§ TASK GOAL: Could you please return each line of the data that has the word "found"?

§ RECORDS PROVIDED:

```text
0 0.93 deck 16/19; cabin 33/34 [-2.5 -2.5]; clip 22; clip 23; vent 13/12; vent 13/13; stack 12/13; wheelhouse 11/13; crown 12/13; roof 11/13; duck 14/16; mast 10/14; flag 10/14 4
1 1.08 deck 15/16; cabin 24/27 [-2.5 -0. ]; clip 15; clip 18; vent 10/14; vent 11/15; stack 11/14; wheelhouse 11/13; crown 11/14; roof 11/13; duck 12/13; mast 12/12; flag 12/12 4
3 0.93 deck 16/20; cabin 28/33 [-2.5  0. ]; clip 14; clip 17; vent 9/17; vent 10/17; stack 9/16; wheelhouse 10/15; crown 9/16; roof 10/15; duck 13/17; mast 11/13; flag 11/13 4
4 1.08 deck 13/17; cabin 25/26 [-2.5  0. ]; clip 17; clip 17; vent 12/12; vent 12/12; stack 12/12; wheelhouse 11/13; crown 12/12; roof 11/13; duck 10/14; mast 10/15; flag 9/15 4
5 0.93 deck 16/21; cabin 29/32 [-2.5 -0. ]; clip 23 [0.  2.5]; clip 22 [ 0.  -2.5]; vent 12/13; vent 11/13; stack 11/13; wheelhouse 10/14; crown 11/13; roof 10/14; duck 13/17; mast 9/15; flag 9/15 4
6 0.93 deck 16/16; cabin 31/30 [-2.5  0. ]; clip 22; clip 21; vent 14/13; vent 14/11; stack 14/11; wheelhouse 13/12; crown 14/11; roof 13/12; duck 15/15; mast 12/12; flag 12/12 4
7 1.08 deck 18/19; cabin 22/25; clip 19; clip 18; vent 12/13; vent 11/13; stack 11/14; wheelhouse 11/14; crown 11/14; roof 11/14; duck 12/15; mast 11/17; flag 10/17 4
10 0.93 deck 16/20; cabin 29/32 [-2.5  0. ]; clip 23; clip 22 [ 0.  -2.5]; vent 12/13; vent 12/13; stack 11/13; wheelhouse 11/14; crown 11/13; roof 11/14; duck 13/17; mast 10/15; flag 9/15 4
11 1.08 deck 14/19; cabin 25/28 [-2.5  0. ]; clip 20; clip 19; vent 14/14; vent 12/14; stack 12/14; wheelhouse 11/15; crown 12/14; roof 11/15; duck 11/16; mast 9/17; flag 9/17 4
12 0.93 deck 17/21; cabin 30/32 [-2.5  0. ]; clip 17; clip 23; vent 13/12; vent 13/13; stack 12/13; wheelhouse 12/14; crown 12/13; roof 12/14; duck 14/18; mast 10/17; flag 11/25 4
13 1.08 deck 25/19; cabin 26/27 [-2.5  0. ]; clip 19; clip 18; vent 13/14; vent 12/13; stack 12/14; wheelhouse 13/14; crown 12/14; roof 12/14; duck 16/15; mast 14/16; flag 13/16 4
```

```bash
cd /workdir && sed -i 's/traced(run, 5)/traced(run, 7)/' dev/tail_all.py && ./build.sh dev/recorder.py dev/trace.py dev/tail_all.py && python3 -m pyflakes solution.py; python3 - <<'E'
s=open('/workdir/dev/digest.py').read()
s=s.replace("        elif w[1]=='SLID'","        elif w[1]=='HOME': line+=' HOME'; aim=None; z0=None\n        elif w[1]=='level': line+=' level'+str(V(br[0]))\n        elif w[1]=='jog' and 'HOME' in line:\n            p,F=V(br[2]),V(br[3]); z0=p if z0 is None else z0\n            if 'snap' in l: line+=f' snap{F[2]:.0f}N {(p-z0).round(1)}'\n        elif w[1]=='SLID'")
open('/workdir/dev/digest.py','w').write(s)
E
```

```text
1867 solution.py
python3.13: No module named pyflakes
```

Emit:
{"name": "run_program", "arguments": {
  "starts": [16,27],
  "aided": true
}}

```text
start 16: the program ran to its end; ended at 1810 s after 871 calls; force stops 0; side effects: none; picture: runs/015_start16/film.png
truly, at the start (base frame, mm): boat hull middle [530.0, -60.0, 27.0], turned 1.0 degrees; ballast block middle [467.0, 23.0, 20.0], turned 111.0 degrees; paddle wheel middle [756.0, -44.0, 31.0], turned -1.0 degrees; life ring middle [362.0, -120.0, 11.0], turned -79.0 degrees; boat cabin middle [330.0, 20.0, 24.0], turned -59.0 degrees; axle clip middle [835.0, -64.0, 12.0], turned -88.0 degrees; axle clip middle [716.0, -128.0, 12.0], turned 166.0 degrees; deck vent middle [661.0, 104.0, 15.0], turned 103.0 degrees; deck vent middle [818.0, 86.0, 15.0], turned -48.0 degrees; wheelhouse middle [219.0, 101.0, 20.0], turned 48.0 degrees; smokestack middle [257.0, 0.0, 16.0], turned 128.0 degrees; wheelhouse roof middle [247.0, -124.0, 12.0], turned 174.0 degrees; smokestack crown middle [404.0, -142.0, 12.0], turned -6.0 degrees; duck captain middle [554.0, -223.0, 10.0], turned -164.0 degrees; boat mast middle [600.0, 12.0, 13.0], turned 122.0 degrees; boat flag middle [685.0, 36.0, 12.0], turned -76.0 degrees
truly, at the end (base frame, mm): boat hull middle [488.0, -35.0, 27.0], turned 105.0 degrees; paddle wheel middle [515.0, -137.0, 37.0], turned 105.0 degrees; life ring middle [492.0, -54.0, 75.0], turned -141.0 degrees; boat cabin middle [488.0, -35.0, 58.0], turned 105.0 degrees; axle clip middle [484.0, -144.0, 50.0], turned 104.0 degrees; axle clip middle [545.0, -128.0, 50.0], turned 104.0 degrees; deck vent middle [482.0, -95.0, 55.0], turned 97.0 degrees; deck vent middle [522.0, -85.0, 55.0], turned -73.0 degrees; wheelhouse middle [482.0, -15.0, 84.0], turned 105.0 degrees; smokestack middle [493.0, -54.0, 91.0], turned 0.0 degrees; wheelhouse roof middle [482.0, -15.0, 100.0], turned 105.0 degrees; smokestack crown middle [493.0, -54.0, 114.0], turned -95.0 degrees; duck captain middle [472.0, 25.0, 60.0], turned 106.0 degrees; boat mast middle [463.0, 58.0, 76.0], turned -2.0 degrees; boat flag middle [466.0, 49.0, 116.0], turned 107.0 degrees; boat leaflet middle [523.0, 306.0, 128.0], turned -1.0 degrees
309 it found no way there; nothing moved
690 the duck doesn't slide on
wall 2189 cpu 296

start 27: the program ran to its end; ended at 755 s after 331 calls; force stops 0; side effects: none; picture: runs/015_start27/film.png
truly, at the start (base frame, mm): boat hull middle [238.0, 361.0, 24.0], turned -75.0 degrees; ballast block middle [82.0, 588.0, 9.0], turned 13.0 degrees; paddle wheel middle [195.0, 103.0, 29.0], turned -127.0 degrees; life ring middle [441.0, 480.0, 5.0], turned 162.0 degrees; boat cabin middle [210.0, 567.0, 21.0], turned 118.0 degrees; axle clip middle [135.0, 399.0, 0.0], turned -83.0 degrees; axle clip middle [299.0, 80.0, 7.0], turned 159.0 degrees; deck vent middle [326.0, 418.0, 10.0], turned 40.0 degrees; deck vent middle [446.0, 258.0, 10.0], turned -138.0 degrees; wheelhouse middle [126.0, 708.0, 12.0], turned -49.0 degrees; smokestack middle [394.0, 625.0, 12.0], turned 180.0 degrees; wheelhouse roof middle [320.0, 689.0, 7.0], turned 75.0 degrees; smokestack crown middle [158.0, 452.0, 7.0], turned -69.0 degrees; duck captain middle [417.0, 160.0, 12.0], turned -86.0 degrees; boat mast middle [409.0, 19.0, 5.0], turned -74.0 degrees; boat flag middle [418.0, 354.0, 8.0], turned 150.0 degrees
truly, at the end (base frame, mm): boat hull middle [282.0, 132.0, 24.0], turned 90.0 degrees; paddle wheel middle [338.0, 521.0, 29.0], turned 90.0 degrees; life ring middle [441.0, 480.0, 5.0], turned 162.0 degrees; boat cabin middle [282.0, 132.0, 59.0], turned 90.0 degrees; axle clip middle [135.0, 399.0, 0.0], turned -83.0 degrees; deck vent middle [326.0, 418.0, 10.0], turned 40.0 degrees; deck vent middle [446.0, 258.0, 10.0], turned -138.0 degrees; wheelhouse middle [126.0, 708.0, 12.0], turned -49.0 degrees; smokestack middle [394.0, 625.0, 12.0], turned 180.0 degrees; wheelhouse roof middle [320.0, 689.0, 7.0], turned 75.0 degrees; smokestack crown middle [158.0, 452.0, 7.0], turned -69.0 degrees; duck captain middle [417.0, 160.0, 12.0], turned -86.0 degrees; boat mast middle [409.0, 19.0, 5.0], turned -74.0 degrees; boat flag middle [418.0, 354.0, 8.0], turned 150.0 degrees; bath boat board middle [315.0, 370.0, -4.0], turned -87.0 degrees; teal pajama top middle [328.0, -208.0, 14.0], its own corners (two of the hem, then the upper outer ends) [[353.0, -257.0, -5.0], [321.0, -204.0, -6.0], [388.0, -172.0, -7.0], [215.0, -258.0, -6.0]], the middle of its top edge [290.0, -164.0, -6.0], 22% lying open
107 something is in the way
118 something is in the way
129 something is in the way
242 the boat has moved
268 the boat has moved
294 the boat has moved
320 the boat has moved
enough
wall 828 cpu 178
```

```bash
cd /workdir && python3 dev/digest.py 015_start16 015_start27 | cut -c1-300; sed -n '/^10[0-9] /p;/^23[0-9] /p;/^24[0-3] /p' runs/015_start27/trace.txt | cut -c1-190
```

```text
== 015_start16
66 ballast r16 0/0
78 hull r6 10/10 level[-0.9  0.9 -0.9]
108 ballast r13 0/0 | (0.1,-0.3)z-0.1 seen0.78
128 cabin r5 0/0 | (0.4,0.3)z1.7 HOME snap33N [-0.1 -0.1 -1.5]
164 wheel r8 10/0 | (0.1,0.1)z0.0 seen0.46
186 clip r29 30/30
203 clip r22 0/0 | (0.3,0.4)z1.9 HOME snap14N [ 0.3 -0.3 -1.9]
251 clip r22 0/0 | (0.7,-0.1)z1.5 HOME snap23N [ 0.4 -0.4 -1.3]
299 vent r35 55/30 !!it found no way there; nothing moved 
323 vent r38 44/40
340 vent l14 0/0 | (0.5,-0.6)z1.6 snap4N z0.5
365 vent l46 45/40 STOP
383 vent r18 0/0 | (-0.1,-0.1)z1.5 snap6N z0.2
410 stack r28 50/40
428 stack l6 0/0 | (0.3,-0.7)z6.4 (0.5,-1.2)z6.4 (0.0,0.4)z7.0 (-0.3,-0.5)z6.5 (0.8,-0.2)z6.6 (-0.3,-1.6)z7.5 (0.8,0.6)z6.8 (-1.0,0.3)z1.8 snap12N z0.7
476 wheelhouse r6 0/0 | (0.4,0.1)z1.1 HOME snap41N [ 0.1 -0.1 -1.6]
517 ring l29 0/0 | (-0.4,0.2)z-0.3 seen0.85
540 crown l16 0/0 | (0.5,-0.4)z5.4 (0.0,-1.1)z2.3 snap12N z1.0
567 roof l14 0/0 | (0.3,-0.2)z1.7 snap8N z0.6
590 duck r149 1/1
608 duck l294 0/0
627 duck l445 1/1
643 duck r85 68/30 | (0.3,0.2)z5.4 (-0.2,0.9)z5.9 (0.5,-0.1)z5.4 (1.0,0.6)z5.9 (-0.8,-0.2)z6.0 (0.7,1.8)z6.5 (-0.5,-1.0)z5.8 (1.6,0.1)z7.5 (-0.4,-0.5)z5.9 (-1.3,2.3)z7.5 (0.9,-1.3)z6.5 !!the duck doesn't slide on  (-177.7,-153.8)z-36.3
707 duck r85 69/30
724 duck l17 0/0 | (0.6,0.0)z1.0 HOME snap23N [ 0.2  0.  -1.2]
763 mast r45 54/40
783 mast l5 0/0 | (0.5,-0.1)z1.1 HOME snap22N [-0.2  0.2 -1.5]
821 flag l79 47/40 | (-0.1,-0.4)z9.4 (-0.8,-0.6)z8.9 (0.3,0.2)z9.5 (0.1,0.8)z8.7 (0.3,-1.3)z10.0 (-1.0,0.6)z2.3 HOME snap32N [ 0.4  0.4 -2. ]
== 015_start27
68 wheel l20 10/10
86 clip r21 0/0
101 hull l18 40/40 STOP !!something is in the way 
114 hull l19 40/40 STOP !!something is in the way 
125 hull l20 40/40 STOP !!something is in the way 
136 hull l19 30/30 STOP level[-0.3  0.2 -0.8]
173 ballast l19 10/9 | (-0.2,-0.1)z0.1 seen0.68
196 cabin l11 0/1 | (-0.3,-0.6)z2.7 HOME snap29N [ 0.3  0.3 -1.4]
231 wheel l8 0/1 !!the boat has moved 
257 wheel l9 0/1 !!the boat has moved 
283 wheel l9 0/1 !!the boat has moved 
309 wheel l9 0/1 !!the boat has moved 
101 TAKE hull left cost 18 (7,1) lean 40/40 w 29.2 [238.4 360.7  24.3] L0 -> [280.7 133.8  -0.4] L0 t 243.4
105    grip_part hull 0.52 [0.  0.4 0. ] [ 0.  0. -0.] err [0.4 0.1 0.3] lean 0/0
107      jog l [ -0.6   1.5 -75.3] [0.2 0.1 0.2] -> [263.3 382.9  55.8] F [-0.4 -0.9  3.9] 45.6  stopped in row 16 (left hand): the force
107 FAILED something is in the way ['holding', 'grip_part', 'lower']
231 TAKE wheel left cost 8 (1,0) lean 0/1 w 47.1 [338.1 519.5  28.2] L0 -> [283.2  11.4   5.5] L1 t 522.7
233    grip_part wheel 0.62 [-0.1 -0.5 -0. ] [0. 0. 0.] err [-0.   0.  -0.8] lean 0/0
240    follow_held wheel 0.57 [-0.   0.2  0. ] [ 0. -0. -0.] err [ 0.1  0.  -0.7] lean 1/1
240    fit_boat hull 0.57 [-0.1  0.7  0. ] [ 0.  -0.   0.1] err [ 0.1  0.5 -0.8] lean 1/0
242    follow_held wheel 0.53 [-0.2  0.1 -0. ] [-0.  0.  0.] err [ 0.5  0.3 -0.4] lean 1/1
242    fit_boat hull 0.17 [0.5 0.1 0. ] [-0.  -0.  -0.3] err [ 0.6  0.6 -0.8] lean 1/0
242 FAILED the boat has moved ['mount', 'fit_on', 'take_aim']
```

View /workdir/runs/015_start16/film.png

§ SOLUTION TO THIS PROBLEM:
309 it found no way there; nothing moved
299 vent r35 55/30 !!it found no way there; nothing moved 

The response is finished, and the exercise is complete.